As digital currencies increase in size and popularity, it seems increasingly unlikely they will remain unregulated in the US. The Securities and Exchange Commission (SEC) has so far kept a safe distance from all things bitcoin, but has indicated that it is monitoring the situation closely. In March, the regulator declined to approve the Winklevoss’ Gemini Exchanges ETF. According to Lloyd this shows a reluctance to address the absence of regulation in the bitcoin cash market.
“They said it would be important that there was a well regulated bitcoin market for them to be comfortable,” he said. “So if these futures contracts take off then the securities exchange can apply to the SEC and say: ‘there is now a regulated bitcoin regulated derivatives market’.”
The fact exchanges with the weight of CME and CBOE are now offering bitcoin futures contracts shows the gravitas that the sector has accumulated in 2017 and could point to the overall progression of the industry, which could bode well for other similar cryptocurrencies.
Tor Bair, head of growth & marketing strategy at data company Enigma, suggested that but this is a trend that the company was anticipating.
“It is definitely indicative of an overall professionalisation that is bringing more institutional attention if not investment,” he said. “It’s not just the technology of blockchain but the entire class of crypto assets, and especially bitcoin, that is being taken more seriously by experienced professional investors.”
But he believes there are two major limitations for trading these crypto assets. One is the exchange infrastructure for bitcoin and other currencies – there are many small exchanges handling very little volume and little liquidity. The other issue is inconsistent data and not being able to accurately track in real time the price of any particular asset or order book.
Grey agreed that it could put more pressure on the existing exchanges, and expose their vulnerability and that of the entire sector.
“They need to take their own independent action to become more robust, and be able to handle more trading volume,” he said. “If someone is coming in and using a lot of leverage to move the price dramatically in one direction or another using the futures or derivatives in bitcoin, that could create mass surges in trading in these exchanges.”

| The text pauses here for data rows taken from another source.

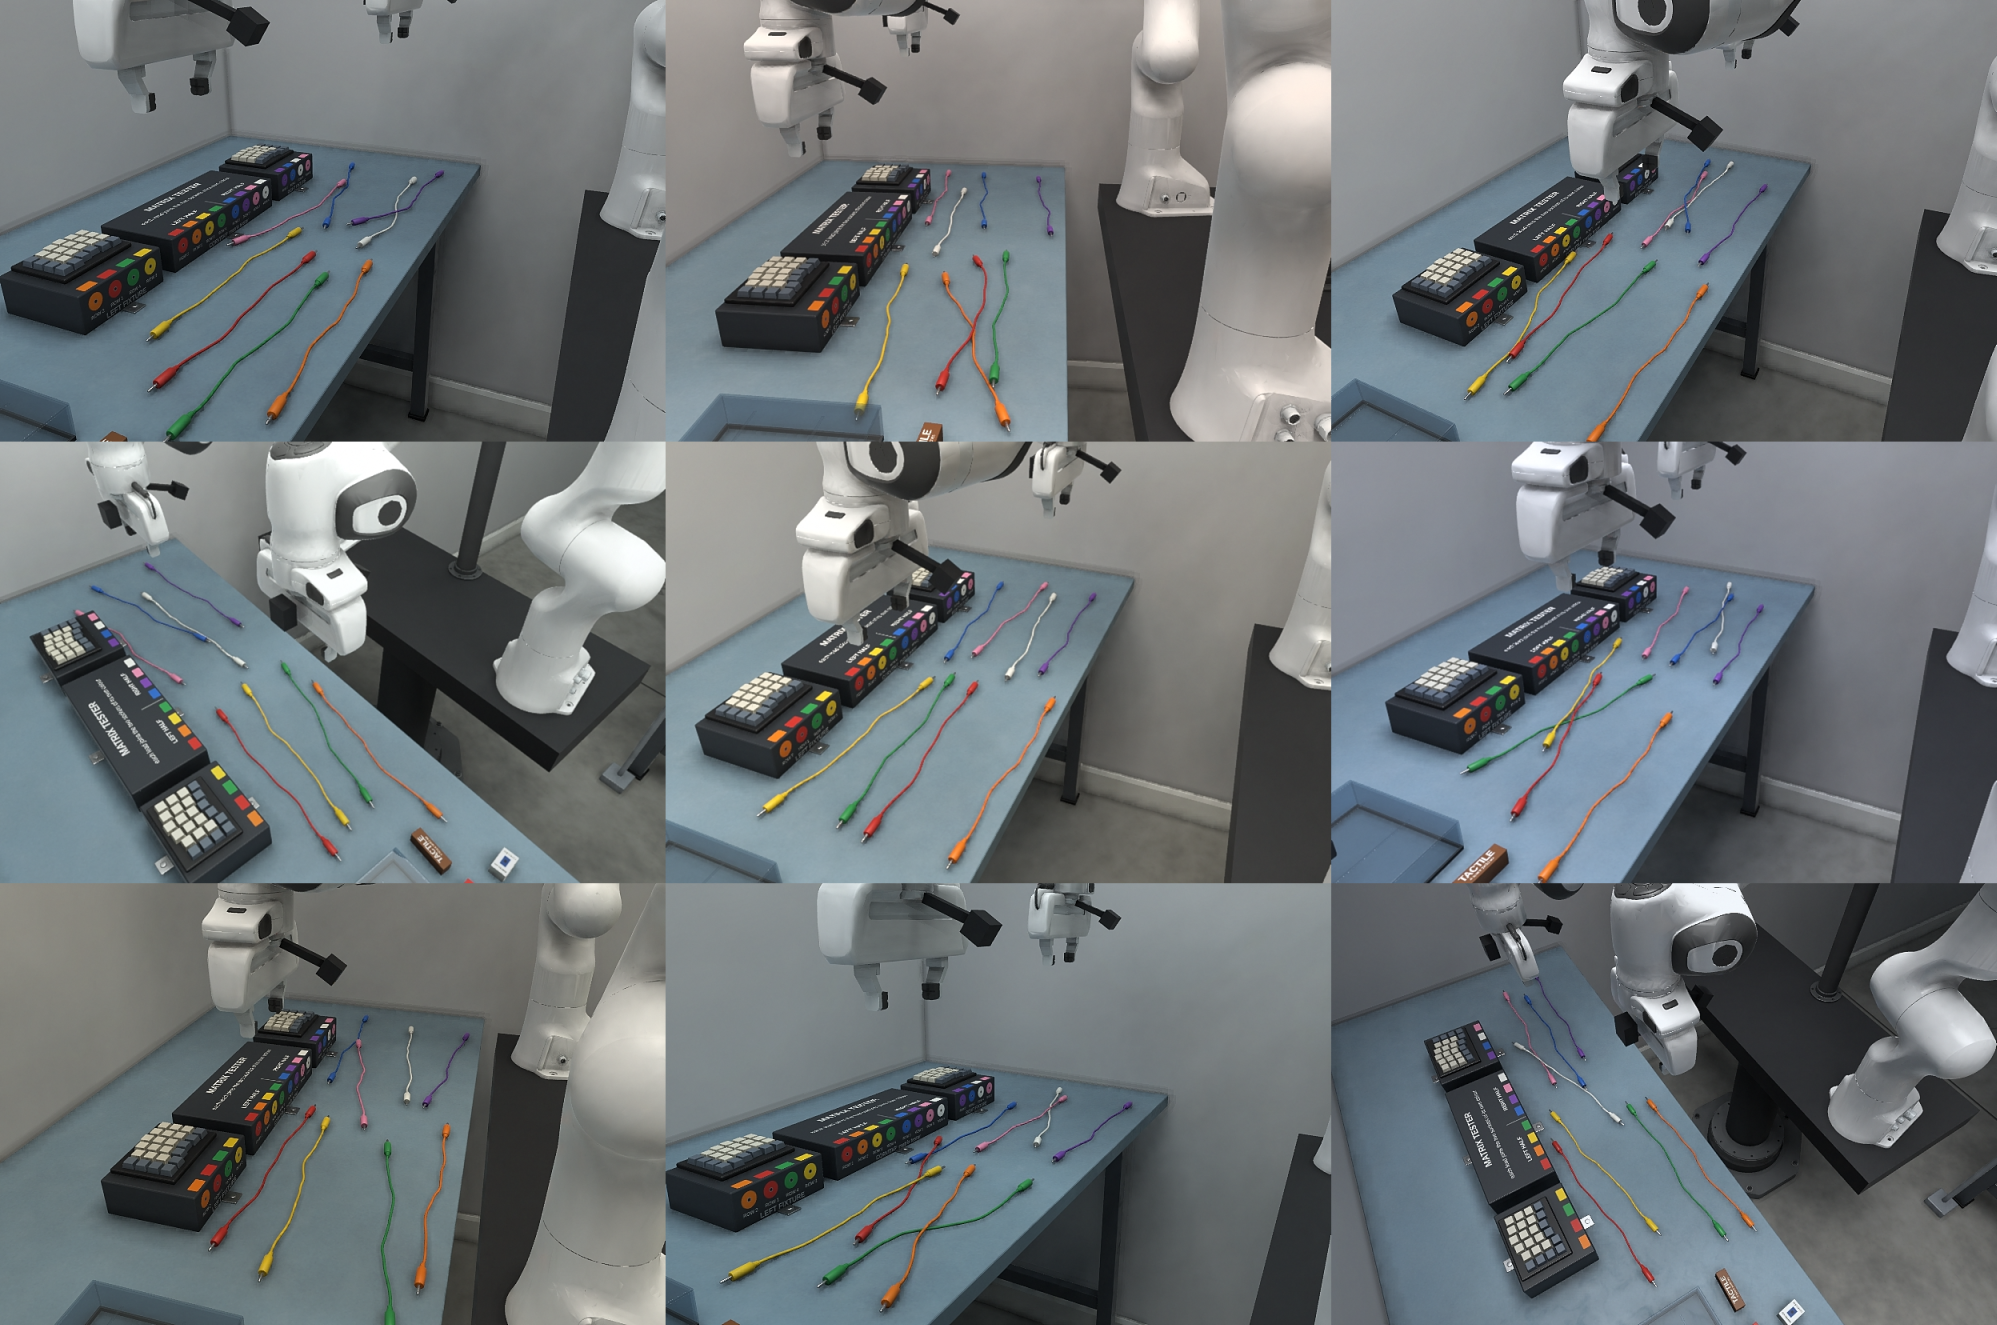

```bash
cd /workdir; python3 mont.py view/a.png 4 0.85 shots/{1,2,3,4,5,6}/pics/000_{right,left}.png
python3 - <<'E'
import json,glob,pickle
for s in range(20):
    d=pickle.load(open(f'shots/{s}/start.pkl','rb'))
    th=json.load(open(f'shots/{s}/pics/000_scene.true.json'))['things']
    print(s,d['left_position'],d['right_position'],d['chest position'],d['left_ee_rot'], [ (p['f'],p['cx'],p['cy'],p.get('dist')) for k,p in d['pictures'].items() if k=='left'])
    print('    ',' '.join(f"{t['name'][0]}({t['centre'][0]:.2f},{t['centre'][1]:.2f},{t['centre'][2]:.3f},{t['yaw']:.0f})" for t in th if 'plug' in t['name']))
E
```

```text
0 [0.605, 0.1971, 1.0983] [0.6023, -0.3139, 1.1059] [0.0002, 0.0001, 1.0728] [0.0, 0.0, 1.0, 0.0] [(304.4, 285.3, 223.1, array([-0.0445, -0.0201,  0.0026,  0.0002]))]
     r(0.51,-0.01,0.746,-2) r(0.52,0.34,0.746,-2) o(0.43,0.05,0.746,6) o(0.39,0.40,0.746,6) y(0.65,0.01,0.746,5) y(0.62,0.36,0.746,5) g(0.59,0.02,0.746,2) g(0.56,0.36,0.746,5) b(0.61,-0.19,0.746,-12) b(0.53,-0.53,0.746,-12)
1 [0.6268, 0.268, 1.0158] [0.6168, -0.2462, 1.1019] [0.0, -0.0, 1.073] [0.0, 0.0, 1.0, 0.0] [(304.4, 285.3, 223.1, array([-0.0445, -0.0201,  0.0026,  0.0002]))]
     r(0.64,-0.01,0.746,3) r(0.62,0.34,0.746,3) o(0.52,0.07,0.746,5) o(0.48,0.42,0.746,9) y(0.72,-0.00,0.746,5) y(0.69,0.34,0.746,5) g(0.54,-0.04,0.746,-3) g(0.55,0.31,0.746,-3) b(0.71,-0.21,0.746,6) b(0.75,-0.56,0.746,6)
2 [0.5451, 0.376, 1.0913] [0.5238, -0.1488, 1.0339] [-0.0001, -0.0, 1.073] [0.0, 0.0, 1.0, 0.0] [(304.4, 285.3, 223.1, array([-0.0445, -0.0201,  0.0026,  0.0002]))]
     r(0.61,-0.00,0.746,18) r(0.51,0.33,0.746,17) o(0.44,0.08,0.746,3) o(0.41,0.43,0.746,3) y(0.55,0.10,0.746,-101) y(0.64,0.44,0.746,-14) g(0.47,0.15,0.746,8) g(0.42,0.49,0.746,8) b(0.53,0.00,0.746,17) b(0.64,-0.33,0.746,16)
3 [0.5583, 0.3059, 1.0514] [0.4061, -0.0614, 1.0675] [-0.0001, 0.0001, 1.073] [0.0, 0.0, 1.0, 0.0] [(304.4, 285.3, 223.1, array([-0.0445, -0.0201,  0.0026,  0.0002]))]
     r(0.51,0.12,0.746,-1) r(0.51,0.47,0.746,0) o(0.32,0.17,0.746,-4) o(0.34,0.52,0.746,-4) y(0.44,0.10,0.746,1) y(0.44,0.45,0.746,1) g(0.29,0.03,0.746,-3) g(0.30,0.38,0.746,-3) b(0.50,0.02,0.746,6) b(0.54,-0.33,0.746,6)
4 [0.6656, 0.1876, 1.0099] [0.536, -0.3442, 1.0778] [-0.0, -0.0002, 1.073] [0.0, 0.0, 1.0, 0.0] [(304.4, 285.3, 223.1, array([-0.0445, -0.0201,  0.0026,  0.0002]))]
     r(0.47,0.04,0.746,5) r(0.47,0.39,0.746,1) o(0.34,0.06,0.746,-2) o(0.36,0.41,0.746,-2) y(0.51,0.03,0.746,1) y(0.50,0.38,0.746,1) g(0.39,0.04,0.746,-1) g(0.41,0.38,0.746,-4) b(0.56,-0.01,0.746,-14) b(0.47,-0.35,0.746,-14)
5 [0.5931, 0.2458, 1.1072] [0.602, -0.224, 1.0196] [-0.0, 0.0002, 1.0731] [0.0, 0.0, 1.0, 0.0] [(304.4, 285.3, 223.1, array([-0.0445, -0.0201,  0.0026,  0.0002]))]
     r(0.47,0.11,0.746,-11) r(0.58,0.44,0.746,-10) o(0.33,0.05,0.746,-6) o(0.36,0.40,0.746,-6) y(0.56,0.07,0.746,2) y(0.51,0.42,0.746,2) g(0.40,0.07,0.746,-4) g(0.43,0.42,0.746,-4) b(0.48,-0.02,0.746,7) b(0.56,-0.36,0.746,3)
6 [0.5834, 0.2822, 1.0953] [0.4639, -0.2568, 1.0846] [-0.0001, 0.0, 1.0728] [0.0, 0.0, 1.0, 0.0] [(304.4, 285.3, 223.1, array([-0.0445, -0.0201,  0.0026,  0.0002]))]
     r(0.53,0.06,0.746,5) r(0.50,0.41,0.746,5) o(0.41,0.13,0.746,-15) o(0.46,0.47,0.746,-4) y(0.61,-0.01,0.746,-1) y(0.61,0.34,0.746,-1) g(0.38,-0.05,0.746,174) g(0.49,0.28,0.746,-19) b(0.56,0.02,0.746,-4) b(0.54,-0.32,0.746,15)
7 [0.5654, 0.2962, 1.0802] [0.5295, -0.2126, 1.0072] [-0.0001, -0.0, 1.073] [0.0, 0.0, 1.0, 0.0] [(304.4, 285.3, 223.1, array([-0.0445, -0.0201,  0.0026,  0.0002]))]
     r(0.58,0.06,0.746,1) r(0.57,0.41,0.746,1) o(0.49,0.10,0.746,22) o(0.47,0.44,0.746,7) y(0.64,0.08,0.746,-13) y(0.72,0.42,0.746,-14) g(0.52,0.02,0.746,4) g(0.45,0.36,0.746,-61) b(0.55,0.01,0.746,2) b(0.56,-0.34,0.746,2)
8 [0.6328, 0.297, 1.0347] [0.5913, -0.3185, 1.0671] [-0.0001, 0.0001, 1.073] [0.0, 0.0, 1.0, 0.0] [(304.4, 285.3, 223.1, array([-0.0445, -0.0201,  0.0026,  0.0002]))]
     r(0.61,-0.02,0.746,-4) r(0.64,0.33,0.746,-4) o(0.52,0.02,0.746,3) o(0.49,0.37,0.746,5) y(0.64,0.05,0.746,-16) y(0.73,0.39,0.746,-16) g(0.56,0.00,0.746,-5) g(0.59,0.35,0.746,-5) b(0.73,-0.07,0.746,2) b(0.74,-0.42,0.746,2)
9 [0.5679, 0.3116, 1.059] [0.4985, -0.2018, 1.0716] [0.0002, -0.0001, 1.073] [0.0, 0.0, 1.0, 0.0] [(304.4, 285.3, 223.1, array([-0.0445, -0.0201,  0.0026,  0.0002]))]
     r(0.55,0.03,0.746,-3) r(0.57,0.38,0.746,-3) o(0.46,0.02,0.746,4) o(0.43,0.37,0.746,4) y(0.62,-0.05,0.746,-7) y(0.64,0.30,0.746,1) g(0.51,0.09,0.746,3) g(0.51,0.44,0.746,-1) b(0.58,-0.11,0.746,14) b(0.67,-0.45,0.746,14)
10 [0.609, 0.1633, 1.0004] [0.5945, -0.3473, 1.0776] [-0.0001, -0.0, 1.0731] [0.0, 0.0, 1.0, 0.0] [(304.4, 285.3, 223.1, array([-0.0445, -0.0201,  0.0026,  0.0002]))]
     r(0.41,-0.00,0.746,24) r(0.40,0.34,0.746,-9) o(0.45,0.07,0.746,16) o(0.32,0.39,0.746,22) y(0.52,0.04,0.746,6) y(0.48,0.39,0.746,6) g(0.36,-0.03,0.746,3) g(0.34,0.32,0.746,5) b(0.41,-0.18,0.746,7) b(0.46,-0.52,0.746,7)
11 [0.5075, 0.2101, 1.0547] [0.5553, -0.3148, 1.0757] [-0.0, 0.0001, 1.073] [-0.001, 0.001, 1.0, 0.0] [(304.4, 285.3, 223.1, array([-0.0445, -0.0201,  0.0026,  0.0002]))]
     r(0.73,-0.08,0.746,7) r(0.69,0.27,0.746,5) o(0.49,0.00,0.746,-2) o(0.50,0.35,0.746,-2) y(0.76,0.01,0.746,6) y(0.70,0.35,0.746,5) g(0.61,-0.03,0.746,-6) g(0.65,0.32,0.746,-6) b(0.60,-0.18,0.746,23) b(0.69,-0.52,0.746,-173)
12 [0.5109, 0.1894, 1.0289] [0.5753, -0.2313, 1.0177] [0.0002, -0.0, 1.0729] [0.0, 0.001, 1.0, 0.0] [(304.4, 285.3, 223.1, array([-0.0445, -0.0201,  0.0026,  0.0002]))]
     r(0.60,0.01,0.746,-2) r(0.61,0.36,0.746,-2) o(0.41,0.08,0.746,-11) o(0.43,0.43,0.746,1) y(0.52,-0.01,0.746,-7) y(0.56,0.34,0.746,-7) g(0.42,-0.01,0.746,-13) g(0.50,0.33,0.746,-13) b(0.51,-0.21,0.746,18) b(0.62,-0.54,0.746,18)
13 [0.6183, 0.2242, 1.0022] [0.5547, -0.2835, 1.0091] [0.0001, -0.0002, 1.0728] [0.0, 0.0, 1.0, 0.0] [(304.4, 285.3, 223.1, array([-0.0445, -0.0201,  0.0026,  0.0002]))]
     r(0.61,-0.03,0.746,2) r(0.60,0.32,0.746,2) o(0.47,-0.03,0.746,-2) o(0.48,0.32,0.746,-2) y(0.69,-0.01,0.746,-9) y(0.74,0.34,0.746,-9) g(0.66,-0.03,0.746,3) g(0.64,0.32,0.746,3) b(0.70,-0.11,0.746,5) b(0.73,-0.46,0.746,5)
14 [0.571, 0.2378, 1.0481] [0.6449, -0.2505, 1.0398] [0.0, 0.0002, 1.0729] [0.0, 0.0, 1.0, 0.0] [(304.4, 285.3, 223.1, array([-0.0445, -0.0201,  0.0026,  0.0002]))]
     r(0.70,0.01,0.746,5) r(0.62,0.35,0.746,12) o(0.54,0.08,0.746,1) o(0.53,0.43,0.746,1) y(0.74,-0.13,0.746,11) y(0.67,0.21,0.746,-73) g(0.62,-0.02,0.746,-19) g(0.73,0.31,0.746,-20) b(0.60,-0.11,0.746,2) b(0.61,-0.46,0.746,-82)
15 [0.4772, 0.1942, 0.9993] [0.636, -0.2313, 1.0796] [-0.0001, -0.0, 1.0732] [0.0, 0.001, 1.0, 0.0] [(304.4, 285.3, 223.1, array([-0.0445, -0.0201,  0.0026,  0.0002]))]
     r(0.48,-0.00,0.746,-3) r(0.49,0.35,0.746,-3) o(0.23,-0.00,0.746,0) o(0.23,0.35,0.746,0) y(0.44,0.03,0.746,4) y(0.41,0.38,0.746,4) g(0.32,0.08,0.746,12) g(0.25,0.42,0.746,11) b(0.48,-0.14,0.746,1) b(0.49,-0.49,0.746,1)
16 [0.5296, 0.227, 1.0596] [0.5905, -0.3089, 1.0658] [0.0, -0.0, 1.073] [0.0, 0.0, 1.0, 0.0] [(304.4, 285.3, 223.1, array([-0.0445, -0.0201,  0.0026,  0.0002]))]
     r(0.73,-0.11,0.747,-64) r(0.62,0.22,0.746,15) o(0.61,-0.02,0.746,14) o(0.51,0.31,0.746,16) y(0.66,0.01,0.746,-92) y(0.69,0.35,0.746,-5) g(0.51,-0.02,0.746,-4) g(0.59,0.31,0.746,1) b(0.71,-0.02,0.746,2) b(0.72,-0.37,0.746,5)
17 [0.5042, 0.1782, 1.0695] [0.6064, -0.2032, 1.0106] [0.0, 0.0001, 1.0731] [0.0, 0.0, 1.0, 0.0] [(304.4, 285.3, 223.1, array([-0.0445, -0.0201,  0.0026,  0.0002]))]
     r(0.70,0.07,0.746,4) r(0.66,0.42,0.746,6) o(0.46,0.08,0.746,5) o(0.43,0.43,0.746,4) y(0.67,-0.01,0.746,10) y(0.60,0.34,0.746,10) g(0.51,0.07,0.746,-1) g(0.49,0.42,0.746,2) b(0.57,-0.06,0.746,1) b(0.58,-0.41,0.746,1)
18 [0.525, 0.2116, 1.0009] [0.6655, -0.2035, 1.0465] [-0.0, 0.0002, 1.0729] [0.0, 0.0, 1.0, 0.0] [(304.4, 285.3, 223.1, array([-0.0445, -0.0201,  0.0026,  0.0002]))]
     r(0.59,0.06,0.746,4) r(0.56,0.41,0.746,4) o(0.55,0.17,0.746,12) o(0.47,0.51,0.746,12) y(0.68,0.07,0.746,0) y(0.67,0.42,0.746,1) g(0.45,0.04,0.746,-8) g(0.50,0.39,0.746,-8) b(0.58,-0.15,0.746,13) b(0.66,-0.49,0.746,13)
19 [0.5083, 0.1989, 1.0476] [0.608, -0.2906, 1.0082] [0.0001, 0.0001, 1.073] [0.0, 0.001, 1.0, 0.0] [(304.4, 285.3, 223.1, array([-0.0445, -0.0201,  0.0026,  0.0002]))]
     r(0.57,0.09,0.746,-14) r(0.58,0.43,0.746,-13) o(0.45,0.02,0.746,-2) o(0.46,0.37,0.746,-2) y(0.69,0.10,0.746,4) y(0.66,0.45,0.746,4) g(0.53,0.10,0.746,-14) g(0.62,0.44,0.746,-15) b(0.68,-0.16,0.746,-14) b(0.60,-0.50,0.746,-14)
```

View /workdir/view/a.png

If the exchanges haven’t prepared independently with their own infrastructure for these mass increases in trading that might be driven by large price swings from the futures market, the futures market could make the exchanges more vulnerable.
Moller, however, said that CBOE is not entering the space to try and effect professionalisation one way or the other. “The way we look at it there are clearly differing opinions about the direction of bitcoin, which is one of the underpinnings of having a good market for anything,” he said. “As bitcoin becomes more mainstream, whether that is in the form of acceptance for payment in places like Japan or online vendors, there will become a natural need for hedging.”